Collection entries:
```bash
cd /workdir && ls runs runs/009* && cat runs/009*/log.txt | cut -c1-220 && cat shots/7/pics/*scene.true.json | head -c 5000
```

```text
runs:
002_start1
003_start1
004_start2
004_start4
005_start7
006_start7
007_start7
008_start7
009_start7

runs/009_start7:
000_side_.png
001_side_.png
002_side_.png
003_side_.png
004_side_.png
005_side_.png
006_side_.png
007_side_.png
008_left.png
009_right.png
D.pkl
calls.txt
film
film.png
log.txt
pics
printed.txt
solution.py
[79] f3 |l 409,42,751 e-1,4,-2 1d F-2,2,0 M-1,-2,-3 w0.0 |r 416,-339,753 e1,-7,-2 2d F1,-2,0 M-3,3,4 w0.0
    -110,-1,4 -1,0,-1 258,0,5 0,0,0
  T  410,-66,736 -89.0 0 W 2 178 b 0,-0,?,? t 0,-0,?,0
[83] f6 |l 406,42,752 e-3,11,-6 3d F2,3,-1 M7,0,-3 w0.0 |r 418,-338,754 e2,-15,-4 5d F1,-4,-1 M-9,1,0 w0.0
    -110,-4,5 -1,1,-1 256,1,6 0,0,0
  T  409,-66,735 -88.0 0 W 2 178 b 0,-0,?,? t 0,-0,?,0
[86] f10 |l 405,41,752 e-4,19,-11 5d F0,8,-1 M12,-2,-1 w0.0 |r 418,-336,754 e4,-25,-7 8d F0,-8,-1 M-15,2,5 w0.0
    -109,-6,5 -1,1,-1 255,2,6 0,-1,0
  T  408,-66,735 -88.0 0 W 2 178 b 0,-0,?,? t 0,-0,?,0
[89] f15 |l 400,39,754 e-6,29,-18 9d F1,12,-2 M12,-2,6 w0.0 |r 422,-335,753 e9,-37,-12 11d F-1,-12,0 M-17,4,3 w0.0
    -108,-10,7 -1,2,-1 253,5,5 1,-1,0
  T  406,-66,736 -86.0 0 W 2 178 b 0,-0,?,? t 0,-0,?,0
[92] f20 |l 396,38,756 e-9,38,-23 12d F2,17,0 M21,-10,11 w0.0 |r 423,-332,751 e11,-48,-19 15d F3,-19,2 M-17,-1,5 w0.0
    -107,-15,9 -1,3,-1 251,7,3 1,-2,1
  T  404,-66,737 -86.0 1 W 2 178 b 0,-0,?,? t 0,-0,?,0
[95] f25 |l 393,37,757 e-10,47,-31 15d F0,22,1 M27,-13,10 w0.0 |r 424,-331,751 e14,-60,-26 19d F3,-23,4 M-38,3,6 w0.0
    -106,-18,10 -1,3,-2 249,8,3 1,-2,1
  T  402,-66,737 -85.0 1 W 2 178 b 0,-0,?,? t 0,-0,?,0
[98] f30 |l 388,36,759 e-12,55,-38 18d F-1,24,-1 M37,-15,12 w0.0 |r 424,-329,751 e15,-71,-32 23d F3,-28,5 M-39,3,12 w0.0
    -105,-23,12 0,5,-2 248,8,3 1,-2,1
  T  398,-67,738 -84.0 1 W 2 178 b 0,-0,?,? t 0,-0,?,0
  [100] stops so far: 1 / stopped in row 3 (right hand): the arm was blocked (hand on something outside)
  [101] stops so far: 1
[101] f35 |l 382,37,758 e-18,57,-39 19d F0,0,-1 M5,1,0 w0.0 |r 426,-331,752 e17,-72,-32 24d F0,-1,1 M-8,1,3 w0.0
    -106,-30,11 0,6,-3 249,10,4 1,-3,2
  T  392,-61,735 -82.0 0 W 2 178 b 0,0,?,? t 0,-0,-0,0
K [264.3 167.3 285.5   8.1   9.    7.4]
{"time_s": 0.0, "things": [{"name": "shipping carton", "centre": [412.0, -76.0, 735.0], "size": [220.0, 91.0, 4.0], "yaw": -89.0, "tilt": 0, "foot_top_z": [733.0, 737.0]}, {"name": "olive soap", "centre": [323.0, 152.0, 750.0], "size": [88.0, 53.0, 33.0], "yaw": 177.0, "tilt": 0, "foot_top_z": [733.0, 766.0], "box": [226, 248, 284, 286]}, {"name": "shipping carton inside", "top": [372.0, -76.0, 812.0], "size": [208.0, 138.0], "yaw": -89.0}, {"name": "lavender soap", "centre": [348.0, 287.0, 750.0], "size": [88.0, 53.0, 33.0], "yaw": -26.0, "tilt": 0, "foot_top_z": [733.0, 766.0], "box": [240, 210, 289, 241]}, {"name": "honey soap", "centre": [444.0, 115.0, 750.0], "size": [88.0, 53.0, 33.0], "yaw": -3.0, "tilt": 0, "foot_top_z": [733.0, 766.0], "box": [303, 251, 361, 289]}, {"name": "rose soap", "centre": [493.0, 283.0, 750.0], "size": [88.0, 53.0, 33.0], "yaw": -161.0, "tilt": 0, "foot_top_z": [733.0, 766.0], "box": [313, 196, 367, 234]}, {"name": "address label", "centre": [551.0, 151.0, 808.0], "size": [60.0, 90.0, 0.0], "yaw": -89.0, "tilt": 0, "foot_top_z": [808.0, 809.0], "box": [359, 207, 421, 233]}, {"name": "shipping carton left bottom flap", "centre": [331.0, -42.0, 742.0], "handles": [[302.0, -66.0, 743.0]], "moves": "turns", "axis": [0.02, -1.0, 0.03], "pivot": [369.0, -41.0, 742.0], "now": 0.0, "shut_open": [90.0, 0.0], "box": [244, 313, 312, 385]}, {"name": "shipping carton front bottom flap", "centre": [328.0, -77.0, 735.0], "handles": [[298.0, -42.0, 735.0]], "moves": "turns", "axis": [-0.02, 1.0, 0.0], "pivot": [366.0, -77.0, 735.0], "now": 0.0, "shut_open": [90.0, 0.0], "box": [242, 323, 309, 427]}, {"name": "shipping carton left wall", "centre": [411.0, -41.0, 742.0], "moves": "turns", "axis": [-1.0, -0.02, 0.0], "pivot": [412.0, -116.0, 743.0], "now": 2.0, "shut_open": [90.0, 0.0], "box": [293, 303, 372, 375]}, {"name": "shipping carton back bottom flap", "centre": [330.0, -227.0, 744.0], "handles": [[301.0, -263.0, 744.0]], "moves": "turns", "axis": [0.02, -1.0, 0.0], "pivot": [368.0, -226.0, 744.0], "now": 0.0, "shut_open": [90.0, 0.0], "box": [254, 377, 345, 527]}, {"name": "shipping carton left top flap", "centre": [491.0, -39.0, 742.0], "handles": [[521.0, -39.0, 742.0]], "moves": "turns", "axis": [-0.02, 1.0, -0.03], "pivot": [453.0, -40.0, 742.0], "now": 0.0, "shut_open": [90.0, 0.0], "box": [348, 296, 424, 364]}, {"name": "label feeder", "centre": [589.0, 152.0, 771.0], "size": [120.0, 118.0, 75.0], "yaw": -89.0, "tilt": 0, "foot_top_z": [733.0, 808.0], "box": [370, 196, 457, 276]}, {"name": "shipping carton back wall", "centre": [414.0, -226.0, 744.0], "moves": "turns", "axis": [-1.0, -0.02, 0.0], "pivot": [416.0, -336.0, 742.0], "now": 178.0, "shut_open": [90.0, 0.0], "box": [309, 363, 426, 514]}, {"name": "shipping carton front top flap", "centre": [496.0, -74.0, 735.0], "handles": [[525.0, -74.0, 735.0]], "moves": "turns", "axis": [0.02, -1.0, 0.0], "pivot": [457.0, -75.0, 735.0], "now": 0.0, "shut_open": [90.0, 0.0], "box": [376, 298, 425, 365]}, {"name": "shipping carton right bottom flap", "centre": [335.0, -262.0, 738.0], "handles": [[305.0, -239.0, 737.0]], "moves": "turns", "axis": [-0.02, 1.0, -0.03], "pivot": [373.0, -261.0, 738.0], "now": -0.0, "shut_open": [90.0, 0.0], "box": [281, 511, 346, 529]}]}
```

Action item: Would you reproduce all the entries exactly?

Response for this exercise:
```bash
cd /workdir && ls runs runs/009* && cat runs/009*/log.txt | cut -c1-220 && cat shots/7/pics/*scene.true.json | head -c 5000
```

```text
runs:
002_start1
003_start1
004_start2
004_start4
005_start7
006_start7
007_start7
008_start7
009_start7

runs/009_start7:
000_side_.png
001_side_.png
002_side_.png
003_side_.png
004_side_.png
005_side_.png
006_side_.png
007_side_.png
008_left.png
009_right.png
D.pkl
calls.txt
film
film.png
log.txt
pics
printed.txt
solution.py
[79] f3 |l 409,42,751 e-1,4,-2 1d F-2,2,0 M-1,-2,-3 w0.0 |r 416,-339,753 e1,-7,-2 2d F1,-2,0 M-3,3,4 w0.0
    -110,-1,4 -1,0,-1 258,0,5 0,0,0
  T  410,-66,736 -89.0 0 W 2 178 b 0,-0,?,? t 0,-0,?,0
[83] f6 |l 406,42,752 e-3,11,-6 3d F2,3,-1 M7,0,-3 w0.0 |r 418,-338,754 e2,-15,-4 5d F1,-4,-1 M-9,1,0 w0.0
    -110,-4,5 -1,1,-1 256,1,6 0,0,0
  T  409,-66,735 -88.0 0 W 2 178 b 0,-0,?,? t 0,-0,?,0
[86] f10 |l 405,41,752 e-4,19,-11 5d F0,8,-1 M12,-2,-1 w0.0 |r 418,-336,754 e4,-25,-7 8d F0,-8,-1 M-15,2,5 w0.0
    -109,-6,5 -1,1,-1 255,2,6 0,-1,0
  T  408,-66,735 -88.0 0 W 2 178 b 0,-0,?,? t 0,-0,?,0
[89] f15 |l 400,39,754 e-6,29,-18 9d F1,12,-2 M12,-2,6 w0.0 |r 422,-335,753 e9,-37,-12 11d F-1,-12,0 M-17,4,3 w0.0
    -108,-10,7 -1,2,-1 253,5,5 1,-1,0
  T  406,-66,736 -86.0 0 W 2 178 b 0,-0,?,? t 0,-0,?,0
[92] f20 |l 396,38,756 e-9,38,-23 12d F2,17,0 M21,-10,11 w0.0 |r 423,-332,751 e11,-48,-19 15d F3,-19,2 M-17,-1,5 w0.0
    -107,-15,9 -1,3,-1 251,7,3 1,-2,1
  T  404,-66,737 -86.0 1 W 2 178 b 0,-0,?,? t 0,-0,?,0
[95] f25 |l 393,37,757 e-10,47,-31 15d F0,22,1 M27,-13,10 w0.0 |r 424,-331,751 e14,-60,-26 19d F3,-23,4 M-38,3,6 w0.0
    -106,-18,10 -1,3,-2 249,8,3 1,-2,1
  T  402,-66,737 -85.0 1 W 2 178 b 0,-0,?,? t 0,-0,?,0
[98] f30 |l 388,36,759 e-12,55,-38 18d F-1,24,-1 M37,-15,12 w0.0 |r 424,-329,751 e15,-71,-32 23d F3,-28,5 M-39,3,12 w0.0
    -105,-23,12 0,5,-2 248,8,3 1,-2,1
  T  398,-67,738 -84.0 1 W 2 178 b 0,-0,?,? t 0,-0,?,0
  [100] stops so far: 1 / stopped in row 3 (right hand): the arm was blocked (hand on something outside)
  [101] stops so far: 1
[101] f35 |l 382,37,758 e-18,57,-39 19d F0,0,-1 M5,1,0 w0.0 |r 426,-331,752 e17,-72,-32 24d F0,-1,1 M-8,1,3 w0.0
    -106,-30,11 0,6,-3 249,10,4 1,-3,2
  T  392,-61,735 -82.0 0 W 2 178 b 0,0,?,? t 0,-0,-0,0
K [264.3 167.3 285.5   8.1   9.    7.4]
{"time_s": 0.0, "things": [{"name": "shipping carton", "centre": [412.0, -76.0, 735.0], "size": [220.0, 91.0, 4.0], "yaw": -89.0, "tilt": 0, "foot_top_z": [733.0, 737.0]}, {"name": "olive soap", "centre": [323.0, 152.0, 750.0], "size": [88.0, 53.0, 33.0], "yaw": 177.0, "tilt": 0, "foot_top_z": [733.0, 766.0], "box": [226, 248, 284, 286]}, {"name": "shipping carton inside", "top": [372.0, -76.0, 812.0], "size": [208.0, 138.0], "yaw": -89.0}, {"name": "lavender soap", "centre": [348.0, 287.0, 750.0], "size": [88.0, 53.0, 33.0], "yaw": -26.0, "tilt": 0, "foot_top_z": [733.0, 766.0], "box": [240, 210, 289, 241]}, {"name": "honey soap", "centre": [444.0, 115.0, 750.0], "size": [88.0, 53.0, 33.0], "yaw": -3.0, "tilt": 0, "foot_top_z": [733.0, 766.0], "box": [303, 251, 361, 289]}, {"name": "rose soap", "centre": [493.0, 283.0, 750.0], "size": [88.0, 53.0, 33.0], "yaw": -161.0, "tilt": 0, "foot_top_z": [733.0, 766.0], "box": [313, 196, 367, 234]}, {"name": "address label", "centre": [551.0, 151.0, 808.0], "size": [60.0, 90.0, 0.0], "yaw": -89.0, "tilt": 0, "foot_top_z": [808.0, 809.0], "box": [359, 207, 421, 233]}, {"name": "shipping carton left bottom flap", "centre": [331.0, -42.0, 742.0], "handles": [[302.0, -66.0, 743.0]], "moves": "turns", "axis": [0.02, -1.0, 0.03], "pivot": [369.0, -41.0, 742.0], "now": 0.0, "shut_open": [90.0, 0.0], "box": [244, 313, 312, 385]}, {"name": "shipping carton front bottom flap", "centre": [328.0, -77.0, 735.0], "handles": [[298.0, -42.0, 735.0]], "moves": "turns", "axis": [-0.02, 1.0, 0.0], "pivot": [366.0, -77.0, 735.0], "now": 0.0, "shut_open": [90.0, 0.0], "box": [242, 323, 309, 427]}, {"name": "shipping carton left wall", "centre": [411.0, -41.0, 742.0], "moves": "turns", "axis": [-1.0, -0.02, 0.0], "pivot": [412.0, -116.0, 743.0], "now": 2.0, "shut_open": [90.0, 0.0], "box": [293, 303, 372, 375]}, {"name": "shipping carton back bottom flap", "centre": [330.0, -227.0, 744.0], "handles": [[301.0, -263.0, 744.0]], "moves": "turns", "axis": [0.02, -1.0, 0.0], "pivot": [368.0, -226.0, 744.0], "now": 0.0, "shut_open": [90.0, 0.0], "box": [254, 377, 345, 527]}, {"name": "shipping carton left top flap", "centre": [491.0, -39.0, 742.0], "handles": [[521.0, -39.0, 742.0]], "moves": "turns", "axis": [-0.02, 1.0, -0.03], "pivot": [453.0, -40.0, 742.0], "now": 0.0, "shut_open": [90.0, 0.0], "box": [348, 296, 424, 364]}, {"name": "label feeder", "centre": [589.0, 152.0, 771.0], "size": [120.0, 118.0, 75.0], "yaw": -89.0, "tilt": 0, "foot_top_z": [733.0, 808.0], "box": [370, 196, 457, 276]}, {"name": "shipping carton back wall", "centre": [414.0, -226.0, 744.0], "moves": "turns", "axis": [-1.0, -0.02, 0.0], "pivot": [416.0, -336.0, 742.0], "now": 178.0, "shut_open": [90.0, 0.0], "box": [309, 363, 426, 514]}, {"name": "shipping carton front top flap", "centre": [496.0, -74.0, 735.0], "handles": [[525.0, -74.0, 735.0]], "moves": "turns", "axis": [0.02, -1.0, 0.0], "pivot": [457.0, -75.0, 735.0], "now": 0.0, "shut_open": [90.0, 0.0], "box": [376, 298, 425, 365]}, {"name": "shipping carton right bottom flap", "centre": [335.0, -262.0, 738.0], "handles": [[305.0, -239.0, 737.0]], "moves": "turns", "axis": [-0.02, 1.0, -0.03], "pivot": [373.0, -261.0, 738.0], "now": -0.0, "shut_open": [90.0, 0.0], "box": [281, 511, 346, 529]}]}
```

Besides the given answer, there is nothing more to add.